— Он сказал мне тогда: «Мамочка, не плачь. Скоро придут наши. Тебе хорошо будет. Прости меня, мать. Я не мог поступить иначе».
Старушка плачет.
— Через несколько дней в город пришли наши, — продолжает Мария Севастьяновна. — Многие женщины, потерявшие своих, ходили и разыскивали их. Наши поиски окончились в Дубках. Сережу вытащили из ямы, и я его сразу узнала. Больше ничего не помню. Меня в беспамятстве привезли домой люди.
Последние слова опять обрывает стон. Ее мокрое лицо обращено туда, к барьеру, где согнулись в три погибели убийцы. И вот-вот сорвутся с губ матери гневные справедливые слова: «Почему мертвы наши дети и почему, по какому праву еще живы палачи?»
Дает показания Антонина Константиновна Ивлева из Старого Крыма. В концлагере расстреляли ее мужа. Ирина Александровна Платонова за три дня до прихода наших войск потеряла 17-летнего брата. Через шесть дней, 15 апреля 1944 года, ее отец и мать привезли юношу из Дубков, чтобы похоронить на кладбище. Он был застрелен в затылок.
Люди, раскапывавшие эти страшные ямы, видели, что к трупам взрослых прикручены проволокой и маленькие дети…
— А у меня, — говорит Антонина Андреевна Анисимова, — замучили двух братьев — подпольщиков. Младшему было 16 лет…
И вновь суд слышит горестную повесть, вновь сквозь плач встает перед присутствующими в зале жизнь двух замечательных парней, не склонивших голову перед фашизмом.
Один за другим дают показания пострадавшие, раскрывая все новые и новые преступления фашистского отребья.
…Начинается допрос свидетелей. Трибунал вызывает Курмамбета Сейтумерова. Входит невысокий человечек, худощавый, смуглый, с большим носом. Бывший сослуживец подсудимых. Из того же 152-го добровольческого батальона СД. С его появлением палачи чувствуют себя совсем неуютно. Этот знает многое, от него не отмахнешься. Он называет каждого убийцу поименно. Со всеми отлично знаком.

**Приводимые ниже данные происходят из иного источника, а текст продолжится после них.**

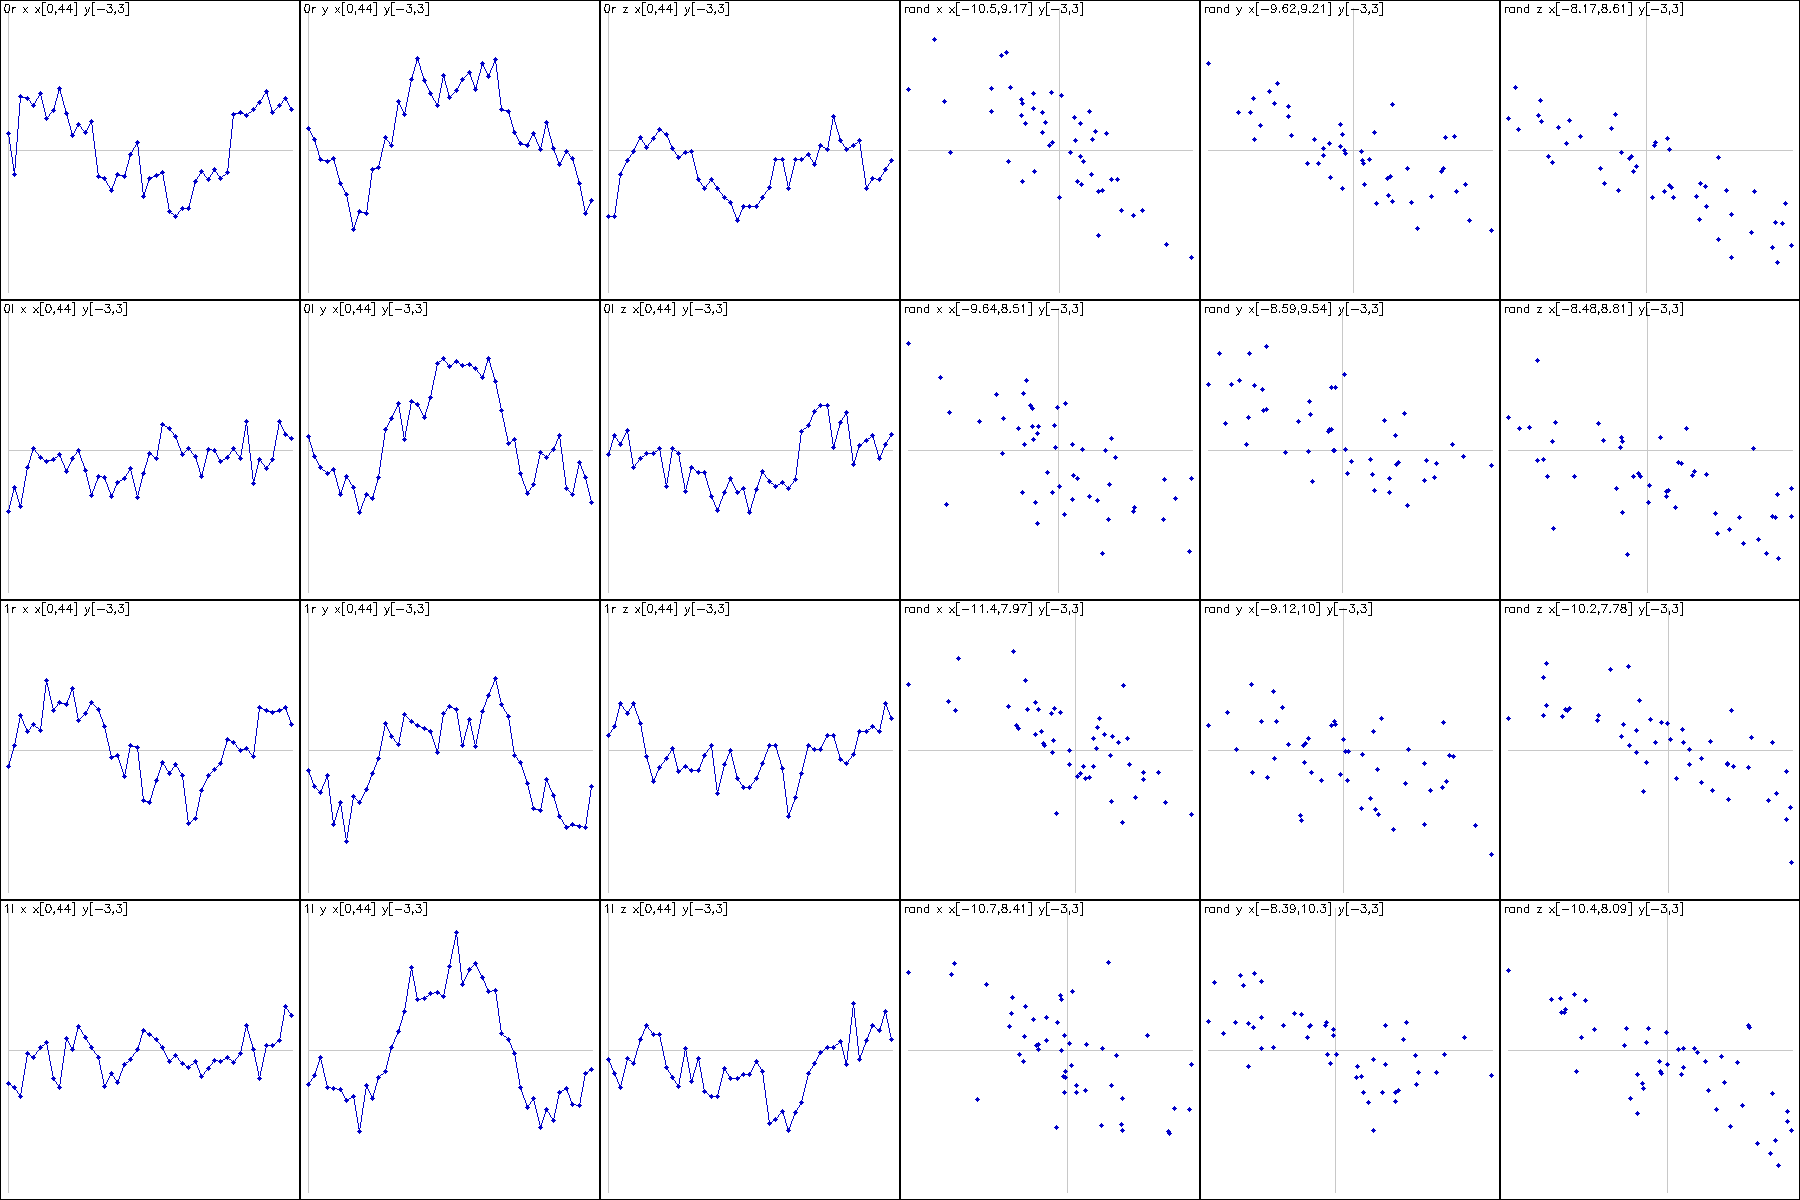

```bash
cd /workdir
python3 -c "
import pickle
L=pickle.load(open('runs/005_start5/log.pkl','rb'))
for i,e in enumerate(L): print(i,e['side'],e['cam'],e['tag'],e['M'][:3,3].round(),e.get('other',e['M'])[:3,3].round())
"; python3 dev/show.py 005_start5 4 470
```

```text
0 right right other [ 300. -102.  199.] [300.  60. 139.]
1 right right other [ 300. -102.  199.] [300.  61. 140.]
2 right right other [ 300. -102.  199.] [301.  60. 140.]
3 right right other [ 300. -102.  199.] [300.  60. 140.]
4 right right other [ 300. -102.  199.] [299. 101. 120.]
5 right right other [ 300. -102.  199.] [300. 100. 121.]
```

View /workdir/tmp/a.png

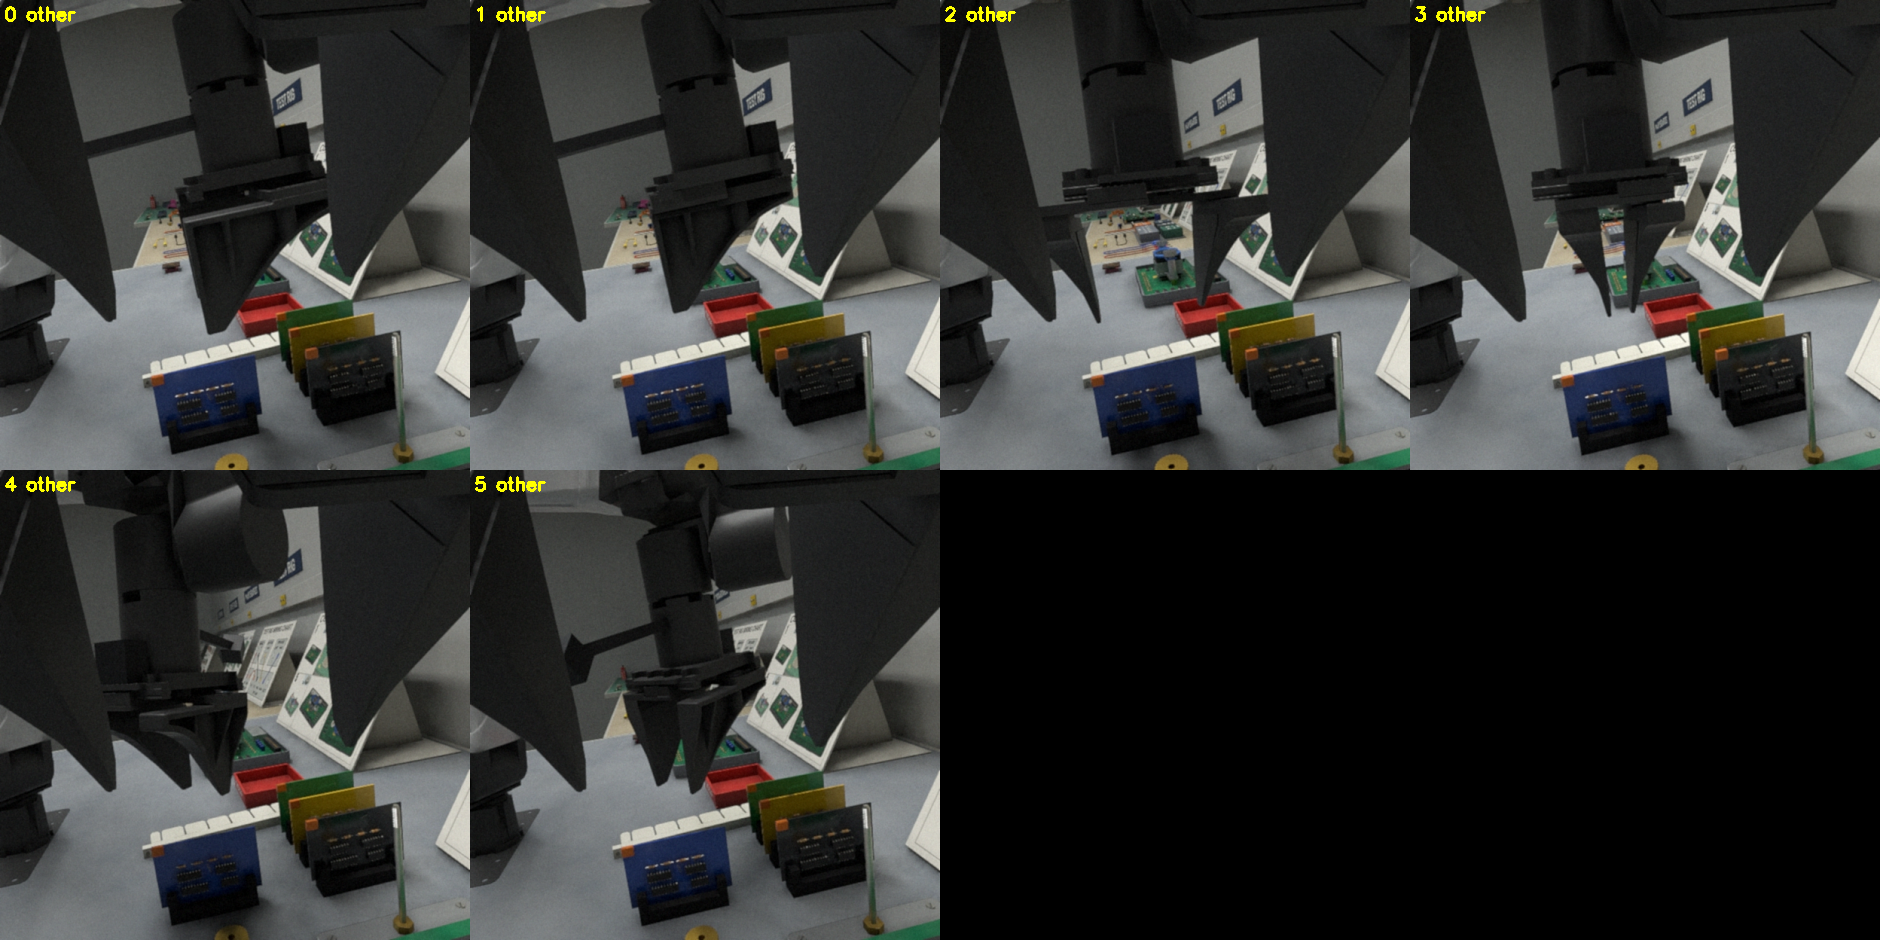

Свидетель ничего не скрывает. Он с готовностью рассказывает о своей «службе», о «работе» подсудимых Хожаметова, Куртвелиева, Абжелилова, Саланатова, Парасотченко и Кулика.
Жуткие картины встают перед глазами сулей и сидящих в зале. Сейтумеров сам видел, как фашистские прихвостни стреляли в затылок невинным жертвам, творили черную расправу у ям в Дубках и у колодцев в самом лагере смерти. Теперь доподлинно ясно, как это было. Особенно детально свидетель описал массовое уничтожение узников в ночь с 10 на 11 апреля 1944 г.
У колодцев не было ограждения. Их выкопали незадолго до казни. Глубина по 20–25 метров. Две зияющие дыры в земле. В одном немного горькой воды, другой — сух. Людей подводили к краю. Ставили на колени, стреляли в затылок и ногой сталкивали вниз. Некоторых — живыми…
Я не мог не рассказать здесь обо всем этом. Не мог потому, что иначе нельзя понять тех чувств, которые мы испытывали, освобождая от гитлеровцев каждый город, любое село. Тем более — Севастополь.
Мы не раз видели на стенах плакаты, где была изображена женщина с прижавшимся к ней ребенком. На них направлен фашистский штык.
«Воин Красной Армии, спаси!» — кричали плакаты.
И это не было «агитацией». Это взывали о помощи те, кого мы обязаны спасти.
Что было бы, если бы мы еще запоздали. Страшно подумать!
Потому вы поймете нашу ненависть, ярость, с которой даже необстрелянные, молодые летчики шли в атаку, не думая о своей жизни.
По законам летного братства
В бою человека узнаешь сразу. Храбр он или трус. Опытен или новичок. Способен на мгновенные решения в критические минуты или теряется…
— В чем-то ты прав. — Я размышлял над словами Гриба и перебирал в памяти многие судьбы и биографии. — Прав, наверное, в основном. Но так узнаешь скорее солдата, а не человека. Недаром в народе говорят насчет пуда соли, который необходимо «съесть», прежде чем вынесешь безошибочное суждение о знакомом.
— Твоя поговорка, может быть, справедлива для мирной жизни. А воздушная схватка — это как сконцентрированные в секунды многие и многие годы. Да и не только годы — характер, воля, миропонимание. В небе — человек как на ладони.
— В жизни люди меняются…
Так мы ни о чем и не договорились тогда, во время старого спора у капонира.
Но прошли десятилетия, а дискуссию эту я вспоминал не раз. И понял: в конечном итоге мы были правы оба. Главное, что не ошиблись в основном — в нерушимости отчаянного и прекрасного летного братства.